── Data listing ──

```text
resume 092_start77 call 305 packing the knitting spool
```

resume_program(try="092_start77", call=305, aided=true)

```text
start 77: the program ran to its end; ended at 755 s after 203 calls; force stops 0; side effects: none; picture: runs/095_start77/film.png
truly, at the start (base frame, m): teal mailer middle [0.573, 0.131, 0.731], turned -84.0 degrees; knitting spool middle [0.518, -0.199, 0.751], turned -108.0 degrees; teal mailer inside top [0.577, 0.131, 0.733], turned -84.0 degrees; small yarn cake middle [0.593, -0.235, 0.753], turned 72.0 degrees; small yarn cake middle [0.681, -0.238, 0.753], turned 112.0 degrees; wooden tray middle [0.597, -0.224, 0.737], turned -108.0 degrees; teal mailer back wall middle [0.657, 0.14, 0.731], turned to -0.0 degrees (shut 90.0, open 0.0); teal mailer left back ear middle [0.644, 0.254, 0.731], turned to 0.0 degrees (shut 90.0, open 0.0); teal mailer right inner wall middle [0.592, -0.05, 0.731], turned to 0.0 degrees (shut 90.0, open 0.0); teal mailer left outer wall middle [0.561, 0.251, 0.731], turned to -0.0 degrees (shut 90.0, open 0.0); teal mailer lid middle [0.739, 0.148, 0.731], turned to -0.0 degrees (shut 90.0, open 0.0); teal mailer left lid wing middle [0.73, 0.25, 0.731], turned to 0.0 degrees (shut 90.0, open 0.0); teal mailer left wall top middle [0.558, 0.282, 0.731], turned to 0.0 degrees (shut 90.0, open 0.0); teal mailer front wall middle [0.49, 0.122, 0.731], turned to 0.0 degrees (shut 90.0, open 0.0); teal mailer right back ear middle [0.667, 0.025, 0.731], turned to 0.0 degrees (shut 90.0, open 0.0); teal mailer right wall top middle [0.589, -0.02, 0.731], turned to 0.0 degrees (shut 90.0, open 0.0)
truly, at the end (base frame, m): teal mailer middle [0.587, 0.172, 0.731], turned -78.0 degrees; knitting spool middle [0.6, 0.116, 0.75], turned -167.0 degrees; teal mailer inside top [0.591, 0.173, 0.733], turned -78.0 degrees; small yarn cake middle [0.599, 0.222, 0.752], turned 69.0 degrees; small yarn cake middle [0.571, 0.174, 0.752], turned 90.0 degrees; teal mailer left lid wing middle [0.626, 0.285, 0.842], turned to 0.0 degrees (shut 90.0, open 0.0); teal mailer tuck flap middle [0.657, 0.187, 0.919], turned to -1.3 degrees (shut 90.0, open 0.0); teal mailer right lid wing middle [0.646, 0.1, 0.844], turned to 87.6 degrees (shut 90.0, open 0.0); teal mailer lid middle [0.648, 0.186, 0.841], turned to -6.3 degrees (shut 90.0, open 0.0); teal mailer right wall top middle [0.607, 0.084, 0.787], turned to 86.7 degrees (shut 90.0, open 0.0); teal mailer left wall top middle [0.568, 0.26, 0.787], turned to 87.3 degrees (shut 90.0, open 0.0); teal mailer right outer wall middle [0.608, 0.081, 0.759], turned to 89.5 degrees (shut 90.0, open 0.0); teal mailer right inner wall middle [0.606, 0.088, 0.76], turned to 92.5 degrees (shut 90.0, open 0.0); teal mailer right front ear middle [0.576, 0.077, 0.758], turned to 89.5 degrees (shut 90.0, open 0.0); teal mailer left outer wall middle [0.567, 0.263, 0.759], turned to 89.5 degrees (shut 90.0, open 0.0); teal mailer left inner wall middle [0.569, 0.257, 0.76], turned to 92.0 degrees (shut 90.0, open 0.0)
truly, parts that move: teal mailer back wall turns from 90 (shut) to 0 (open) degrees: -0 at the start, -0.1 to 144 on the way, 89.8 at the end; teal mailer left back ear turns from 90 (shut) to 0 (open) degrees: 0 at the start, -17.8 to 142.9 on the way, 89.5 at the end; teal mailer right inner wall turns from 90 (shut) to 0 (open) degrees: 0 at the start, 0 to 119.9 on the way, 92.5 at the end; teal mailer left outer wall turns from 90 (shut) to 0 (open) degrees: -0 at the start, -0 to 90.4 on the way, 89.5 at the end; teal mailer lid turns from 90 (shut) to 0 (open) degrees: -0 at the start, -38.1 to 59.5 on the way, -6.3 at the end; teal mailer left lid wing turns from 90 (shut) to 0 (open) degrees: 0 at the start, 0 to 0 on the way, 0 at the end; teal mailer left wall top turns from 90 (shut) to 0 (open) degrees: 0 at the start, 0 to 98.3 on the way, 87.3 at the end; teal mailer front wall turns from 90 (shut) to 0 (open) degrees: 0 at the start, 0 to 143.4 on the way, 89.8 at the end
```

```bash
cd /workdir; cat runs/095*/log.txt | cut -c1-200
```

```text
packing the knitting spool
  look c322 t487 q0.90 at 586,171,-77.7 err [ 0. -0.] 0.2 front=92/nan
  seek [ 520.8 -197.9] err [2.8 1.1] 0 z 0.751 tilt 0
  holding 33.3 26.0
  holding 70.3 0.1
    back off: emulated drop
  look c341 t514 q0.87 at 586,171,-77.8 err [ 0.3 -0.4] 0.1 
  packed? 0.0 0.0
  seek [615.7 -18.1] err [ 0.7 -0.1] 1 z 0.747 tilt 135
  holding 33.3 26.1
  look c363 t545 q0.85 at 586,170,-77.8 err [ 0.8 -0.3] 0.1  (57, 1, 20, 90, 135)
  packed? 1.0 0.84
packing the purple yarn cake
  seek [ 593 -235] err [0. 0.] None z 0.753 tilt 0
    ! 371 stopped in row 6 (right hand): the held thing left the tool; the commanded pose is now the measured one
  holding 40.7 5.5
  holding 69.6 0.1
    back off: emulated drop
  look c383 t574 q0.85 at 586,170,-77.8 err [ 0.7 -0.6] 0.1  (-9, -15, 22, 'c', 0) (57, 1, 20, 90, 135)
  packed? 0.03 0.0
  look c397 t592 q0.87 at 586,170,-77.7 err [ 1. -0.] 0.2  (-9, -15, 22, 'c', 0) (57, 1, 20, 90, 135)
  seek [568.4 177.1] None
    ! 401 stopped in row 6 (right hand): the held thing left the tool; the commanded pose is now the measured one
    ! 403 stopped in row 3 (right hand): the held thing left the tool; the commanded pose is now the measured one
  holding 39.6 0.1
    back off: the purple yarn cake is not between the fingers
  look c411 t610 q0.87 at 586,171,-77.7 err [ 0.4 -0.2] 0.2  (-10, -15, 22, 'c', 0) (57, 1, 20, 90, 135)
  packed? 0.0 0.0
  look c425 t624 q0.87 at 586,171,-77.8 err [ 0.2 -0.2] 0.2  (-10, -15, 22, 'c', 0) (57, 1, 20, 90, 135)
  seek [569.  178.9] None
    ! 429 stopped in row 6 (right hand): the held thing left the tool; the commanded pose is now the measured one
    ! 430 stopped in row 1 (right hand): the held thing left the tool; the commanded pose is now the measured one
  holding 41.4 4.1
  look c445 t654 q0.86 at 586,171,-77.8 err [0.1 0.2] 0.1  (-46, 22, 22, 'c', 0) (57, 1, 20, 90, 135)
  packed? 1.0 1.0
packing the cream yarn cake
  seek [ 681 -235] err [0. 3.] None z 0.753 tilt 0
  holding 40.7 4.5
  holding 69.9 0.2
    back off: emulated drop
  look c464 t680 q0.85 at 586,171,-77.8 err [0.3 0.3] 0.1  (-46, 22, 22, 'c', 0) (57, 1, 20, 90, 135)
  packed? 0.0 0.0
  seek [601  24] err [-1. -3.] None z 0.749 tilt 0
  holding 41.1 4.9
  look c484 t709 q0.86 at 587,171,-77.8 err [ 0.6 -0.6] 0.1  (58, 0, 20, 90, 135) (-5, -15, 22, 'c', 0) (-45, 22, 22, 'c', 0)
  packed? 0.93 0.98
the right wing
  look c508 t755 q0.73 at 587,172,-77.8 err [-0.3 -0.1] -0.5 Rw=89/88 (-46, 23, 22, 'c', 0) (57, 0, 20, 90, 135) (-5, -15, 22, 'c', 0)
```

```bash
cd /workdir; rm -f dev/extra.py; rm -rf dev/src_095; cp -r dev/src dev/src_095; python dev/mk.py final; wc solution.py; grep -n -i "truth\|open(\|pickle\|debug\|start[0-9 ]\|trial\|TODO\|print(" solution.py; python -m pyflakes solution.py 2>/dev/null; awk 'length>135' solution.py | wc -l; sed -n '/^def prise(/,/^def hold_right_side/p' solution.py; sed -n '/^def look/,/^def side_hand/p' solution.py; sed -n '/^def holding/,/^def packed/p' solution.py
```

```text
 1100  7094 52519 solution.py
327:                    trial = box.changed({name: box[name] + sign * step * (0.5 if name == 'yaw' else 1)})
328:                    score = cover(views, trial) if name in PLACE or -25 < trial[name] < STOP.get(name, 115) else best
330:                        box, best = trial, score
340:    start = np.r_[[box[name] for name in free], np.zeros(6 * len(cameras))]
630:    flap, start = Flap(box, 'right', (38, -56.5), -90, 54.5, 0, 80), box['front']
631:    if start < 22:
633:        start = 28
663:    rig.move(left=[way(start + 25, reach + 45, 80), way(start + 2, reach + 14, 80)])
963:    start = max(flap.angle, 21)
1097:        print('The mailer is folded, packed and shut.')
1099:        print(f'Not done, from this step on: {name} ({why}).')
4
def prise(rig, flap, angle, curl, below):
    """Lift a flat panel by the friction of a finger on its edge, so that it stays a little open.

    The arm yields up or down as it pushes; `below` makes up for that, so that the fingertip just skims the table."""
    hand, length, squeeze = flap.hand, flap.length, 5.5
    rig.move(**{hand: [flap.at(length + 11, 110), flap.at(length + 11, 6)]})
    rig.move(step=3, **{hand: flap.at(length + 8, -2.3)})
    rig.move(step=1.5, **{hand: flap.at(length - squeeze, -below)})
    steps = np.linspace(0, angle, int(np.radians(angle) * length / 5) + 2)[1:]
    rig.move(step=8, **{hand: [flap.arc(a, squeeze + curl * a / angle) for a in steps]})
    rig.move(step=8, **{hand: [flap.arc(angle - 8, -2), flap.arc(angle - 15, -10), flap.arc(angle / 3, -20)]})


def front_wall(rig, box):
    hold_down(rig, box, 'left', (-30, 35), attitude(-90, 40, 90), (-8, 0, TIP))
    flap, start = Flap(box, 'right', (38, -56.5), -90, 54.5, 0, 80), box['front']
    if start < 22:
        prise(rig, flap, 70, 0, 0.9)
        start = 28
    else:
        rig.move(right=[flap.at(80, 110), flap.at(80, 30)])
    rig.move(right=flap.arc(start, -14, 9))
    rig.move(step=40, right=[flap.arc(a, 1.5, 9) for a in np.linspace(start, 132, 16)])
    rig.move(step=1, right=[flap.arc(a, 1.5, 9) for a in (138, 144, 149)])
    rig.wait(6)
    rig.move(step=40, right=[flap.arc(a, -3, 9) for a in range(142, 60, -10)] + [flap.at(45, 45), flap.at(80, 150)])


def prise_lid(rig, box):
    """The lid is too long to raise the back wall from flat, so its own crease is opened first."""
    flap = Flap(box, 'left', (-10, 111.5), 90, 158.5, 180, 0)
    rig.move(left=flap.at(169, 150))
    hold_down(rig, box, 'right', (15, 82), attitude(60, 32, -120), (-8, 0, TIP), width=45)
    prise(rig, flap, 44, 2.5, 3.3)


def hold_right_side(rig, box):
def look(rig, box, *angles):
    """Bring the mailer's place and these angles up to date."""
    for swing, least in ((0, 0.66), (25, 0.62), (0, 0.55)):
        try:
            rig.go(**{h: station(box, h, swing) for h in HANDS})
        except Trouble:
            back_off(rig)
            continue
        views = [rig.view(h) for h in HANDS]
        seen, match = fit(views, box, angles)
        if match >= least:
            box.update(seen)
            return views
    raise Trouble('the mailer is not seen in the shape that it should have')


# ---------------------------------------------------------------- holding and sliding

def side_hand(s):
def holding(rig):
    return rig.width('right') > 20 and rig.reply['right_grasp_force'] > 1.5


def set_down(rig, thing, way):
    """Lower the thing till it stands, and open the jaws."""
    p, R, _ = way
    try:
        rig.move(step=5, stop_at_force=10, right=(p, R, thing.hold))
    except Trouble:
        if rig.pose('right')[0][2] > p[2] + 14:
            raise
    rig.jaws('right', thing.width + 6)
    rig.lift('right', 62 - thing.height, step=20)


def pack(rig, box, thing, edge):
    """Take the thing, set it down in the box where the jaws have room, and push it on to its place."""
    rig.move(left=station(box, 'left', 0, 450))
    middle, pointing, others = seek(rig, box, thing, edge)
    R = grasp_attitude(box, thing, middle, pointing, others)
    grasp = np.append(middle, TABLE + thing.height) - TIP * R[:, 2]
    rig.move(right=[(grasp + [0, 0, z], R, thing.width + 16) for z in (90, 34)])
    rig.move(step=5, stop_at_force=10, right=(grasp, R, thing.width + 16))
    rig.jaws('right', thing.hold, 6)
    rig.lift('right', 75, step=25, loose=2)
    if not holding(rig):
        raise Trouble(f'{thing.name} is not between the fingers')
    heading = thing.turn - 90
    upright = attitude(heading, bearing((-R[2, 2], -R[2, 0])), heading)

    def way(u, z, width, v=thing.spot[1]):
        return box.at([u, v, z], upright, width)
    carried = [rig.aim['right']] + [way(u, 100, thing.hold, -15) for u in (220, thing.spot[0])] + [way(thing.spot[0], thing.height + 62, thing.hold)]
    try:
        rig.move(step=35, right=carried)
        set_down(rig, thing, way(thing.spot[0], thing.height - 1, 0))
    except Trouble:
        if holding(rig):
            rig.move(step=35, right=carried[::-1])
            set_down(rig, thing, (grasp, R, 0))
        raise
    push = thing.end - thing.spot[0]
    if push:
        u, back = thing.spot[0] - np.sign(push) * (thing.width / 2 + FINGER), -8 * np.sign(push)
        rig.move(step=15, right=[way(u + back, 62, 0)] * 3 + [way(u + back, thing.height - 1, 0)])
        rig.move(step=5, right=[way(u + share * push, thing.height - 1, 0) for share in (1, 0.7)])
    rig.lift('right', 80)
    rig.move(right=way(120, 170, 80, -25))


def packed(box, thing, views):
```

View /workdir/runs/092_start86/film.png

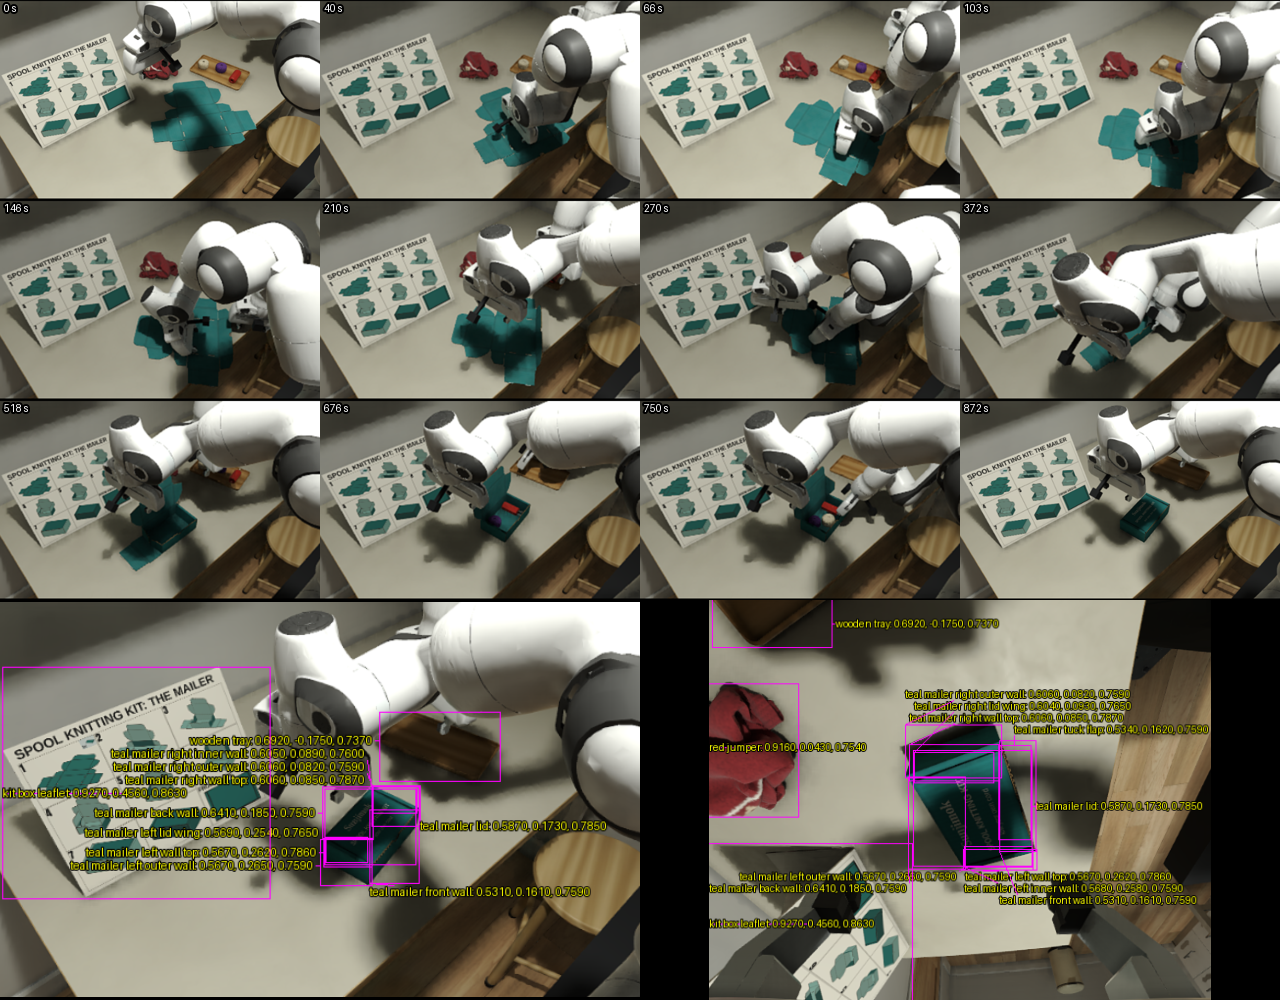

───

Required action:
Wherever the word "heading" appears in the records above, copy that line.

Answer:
    heading = thing.turn - 90
    upright = attitude(heading, bearing((-R[2, 2], -R[2, 0])), heading)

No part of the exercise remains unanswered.